A 100-year-old former guard at the Sachsenhausen Nazi camp has been charged with aiding and abetting murder, the Neuruppin prosecutor’s office in eastern Germany announced on Monday.
The man is accused of having “knowingly and voluntarily” aided and abetted from 1942 to 1945 the murder of 3,518 inmates of this concentration camp located in Oranienbourg, just 30 km north of Berlin.
He would have belonged to the camp’s guard battalion until February 1945. He now lives in the Brandenburg region, which surrounds Berlin. The Neuruppin Regional Court must now decide whether he is fit to stand trial, as the prosecution believes.
About ten instructions in progress
More than 75 years after the end of World War II, a dozen judicial investigations relating to Nazi crimes are underway in the country. On February 5, it was a 95-year-old former secretary of the Stutthof camp who had been charged with aiding and abetting murder in “more than 10,000 cases”, between 1943 and 1945, according to the Itzehoe prosecutor’s office, near Hamburg. .

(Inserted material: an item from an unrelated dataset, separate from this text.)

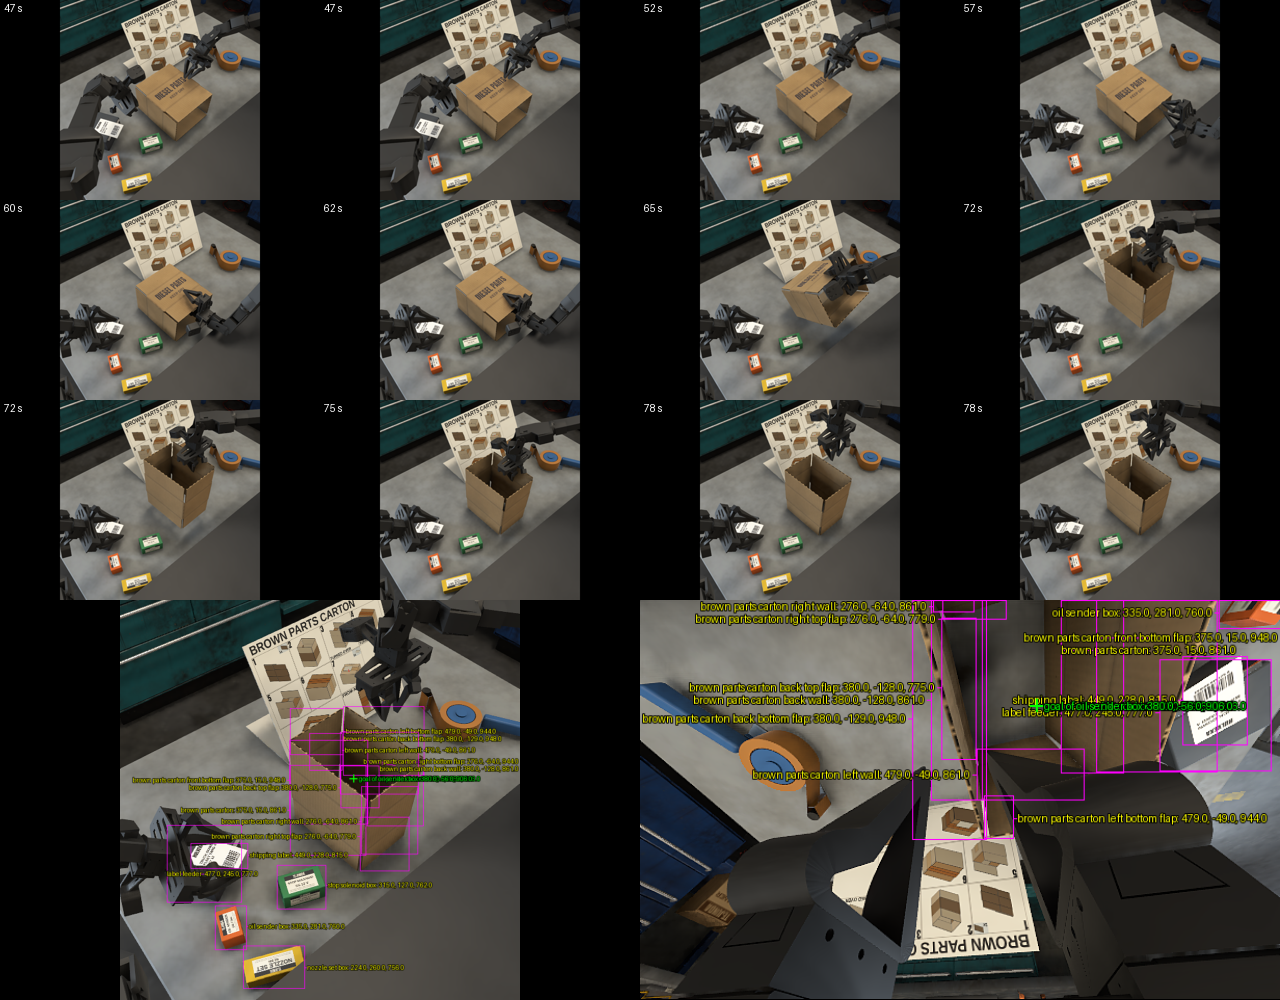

Another file concerns a former SS guard of the same camp, also 95 years old. He was indicted last July for complicity in murder in several hundred cases. His ability to appear is again being assessed and no trial date has been set.
“Giving a voice to victims”
In recent years, Germany has tried and convicted several former SS members and extended to camp guards the charge of complicity in murder, illustrating the increased severity, although deemed very late by the victims, of its justice.
In July 2020, the Hamburg court sentenced Bruno Dey, a 93-year-old former concentration camp guard, to two years in prison for complicity in 5,232 murders and attempted murders in Stutthof.
The most emblematic case was the sentencing to five years in prison of the former guard of the Sobibor extermination camp, John Demjanjuk, in 2011.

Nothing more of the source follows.